Le texte complet de cet article est disponible en PDF.Summary |
The contemporary management of intracranial hypertension (ICH) is gradually moving away from an approach based on universal intracranial pressure (ICP) thresholds toward a more individualised strategy guided by multimodal monitoring. The integration of tissue-based parameters such as brain tissue oxygen tension (PbtO 2 ) and cerebral microdialysis, combined with dynamic assessment of cerebral autoregulation using the Pressure Reactivity Index (PRx) and the determination of optimal cerebral perfusion pressure, allows for a more refined interpretation of elevated ICP and the adaptation of individualized therapeutic interventions. Conventional therapeutic options, such as osmotherapy, external ventricular or lumbar cerebrospinal fluid drainage, and ketamine, are undergoing critical re-evaluation, both in terms of their indications and their modes of use.
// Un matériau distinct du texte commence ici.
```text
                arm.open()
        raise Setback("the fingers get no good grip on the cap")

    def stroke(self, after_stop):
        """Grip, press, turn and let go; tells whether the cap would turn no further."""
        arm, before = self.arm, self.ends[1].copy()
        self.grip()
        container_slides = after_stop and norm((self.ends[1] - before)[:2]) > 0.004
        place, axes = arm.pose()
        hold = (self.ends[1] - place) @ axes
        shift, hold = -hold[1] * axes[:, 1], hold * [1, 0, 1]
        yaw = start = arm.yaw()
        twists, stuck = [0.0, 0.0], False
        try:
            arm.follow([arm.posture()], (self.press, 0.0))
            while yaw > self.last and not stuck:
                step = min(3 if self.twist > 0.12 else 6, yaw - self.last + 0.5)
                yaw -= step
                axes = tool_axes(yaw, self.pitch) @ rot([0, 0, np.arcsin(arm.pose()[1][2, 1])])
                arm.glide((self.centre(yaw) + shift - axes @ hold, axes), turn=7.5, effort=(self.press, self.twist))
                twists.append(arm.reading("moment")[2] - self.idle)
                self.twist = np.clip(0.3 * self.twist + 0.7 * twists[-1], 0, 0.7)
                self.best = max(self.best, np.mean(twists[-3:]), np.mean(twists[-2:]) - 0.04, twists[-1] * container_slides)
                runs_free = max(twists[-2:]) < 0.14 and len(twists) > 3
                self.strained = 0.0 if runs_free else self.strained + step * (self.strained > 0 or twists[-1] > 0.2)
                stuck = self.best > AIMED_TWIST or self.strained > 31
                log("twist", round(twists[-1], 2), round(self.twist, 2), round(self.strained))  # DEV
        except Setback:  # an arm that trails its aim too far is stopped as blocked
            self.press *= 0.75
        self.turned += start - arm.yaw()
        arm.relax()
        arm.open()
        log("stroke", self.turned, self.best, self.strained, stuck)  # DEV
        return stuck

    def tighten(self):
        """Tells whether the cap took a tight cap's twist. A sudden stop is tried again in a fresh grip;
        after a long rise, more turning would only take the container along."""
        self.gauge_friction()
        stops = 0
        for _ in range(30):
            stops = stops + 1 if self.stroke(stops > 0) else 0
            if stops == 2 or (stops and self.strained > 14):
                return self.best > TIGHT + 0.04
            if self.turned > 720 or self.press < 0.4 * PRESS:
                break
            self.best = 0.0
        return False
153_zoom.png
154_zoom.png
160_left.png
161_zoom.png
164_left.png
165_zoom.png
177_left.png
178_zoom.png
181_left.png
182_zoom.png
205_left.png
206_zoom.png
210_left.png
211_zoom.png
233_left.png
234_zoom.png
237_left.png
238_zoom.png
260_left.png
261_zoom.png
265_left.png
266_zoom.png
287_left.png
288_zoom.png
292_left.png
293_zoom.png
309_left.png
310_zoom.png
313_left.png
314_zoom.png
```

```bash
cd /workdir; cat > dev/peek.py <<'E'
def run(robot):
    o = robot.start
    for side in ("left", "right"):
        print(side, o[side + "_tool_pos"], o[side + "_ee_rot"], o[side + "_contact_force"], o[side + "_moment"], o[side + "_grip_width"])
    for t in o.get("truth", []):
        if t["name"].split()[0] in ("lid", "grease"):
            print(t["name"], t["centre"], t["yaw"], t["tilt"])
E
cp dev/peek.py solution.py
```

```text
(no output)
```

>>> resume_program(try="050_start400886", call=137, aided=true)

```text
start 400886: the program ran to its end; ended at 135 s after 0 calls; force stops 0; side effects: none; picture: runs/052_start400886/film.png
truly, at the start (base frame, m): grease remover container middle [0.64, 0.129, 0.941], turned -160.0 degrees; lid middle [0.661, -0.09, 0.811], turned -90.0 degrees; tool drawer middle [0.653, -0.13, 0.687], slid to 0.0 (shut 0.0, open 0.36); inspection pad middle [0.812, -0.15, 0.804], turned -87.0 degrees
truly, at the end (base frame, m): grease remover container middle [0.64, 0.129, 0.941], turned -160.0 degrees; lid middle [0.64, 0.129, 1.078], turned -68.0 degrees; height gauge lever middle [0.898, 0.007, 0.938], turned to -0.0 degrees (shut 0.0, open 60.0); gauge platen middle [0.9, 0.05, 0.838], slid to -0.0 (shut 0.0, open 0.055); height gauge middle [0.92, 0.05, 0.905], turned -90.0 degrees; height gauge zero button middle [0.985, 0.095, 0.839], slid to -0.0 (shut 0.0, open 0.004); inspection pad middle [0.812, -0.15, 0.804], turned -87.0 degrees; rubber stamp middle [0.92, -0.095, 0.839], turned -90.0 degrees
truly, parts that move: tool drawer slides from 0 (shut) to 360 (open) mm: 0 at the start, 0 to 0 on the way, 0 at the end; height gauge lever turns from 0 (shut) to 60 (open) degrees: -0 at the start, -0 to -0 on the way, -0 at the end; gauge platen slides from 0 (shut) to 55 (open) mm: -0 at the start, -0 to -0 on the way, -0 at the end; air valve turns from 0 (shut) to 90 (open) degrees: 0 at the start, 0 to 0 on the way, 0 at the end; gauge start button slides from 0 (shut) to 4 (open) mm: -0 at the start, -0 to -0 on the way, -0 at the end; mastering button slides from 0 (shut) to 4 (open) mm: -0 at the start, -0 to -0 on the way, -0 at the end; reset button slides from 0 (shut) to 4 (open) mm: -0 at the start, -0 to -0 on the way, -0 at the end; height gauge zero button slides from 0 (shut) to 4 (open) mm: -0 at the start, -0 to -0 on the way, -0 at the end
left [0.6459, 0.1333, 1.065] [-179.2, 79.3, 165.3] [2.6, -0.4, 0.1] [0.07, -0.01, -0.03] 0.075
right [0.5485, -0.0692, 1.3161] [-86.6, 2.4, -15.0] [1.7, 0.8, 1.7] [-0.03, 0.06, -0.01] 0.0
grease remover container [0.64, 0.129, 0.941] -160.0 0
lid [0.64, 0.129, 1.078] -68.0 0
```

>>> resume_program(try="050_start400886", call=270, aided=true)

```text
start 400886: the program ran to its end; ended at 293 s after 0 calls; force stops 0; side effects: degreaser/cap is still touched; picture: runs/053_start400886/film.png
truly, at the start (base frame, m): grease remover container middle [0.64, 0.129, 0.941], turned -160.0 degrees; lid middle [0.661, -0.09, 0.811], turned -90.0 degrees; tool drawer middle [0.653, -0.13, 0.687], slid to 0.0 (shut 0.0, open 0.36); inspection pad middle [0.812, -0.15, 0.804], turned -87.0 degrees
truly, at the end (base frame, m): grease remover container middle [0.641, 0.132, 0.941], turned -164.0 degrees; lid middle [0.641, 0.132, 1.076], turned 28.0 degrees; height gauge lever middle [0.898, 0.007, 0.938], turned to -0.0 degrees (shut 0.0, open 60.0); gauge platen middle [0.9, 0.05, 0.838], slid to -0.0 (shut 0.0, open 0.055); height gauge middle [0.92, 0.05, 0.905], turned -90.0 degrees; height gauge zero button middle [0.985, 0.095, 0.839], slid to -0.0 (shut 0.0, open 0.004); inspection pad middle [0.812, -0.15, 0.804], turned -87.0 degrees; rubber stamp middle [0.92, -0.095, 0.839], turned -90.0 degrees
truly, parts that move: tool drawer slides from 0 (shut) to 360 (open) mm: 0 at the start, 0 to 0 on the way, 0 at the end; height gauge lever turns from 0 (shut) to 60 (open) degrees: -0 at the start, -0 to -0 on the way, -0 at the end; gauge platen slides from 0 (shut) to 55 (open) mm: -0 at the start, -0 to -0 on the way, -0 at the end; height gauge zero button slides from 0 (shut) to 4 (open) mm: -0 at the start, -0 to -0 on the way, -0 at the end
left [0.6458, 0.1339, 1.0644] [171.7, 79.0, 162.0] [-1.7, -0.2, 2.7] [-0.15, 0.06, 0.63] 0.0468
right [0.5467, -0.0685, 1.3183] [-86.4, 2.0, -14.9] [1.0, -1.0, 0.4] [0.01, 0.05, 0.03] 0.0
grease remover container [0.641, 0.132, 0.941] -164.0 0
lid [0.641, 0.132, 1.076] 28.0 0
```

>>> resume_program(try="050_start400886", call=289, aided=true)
Meanwhile, dedicated phase III clinical trials (such as BOOST-3 and BONANZA-GT for PtiO 2 monitoring or BIKe for ketamine) are expected to provide high-level evidence that may influence future recommendations. Finally, therapeutic hypothermia and barbiturate coma have progressively been called into question and are increasingly losing their status as rescue therapies for refractory ICH. Decompressive craniectomy remains a third-line treatment option, but only after rigorous patient selection and explicit assessment of the balance between physiological control of ICH, survival, and long-term functional outcome.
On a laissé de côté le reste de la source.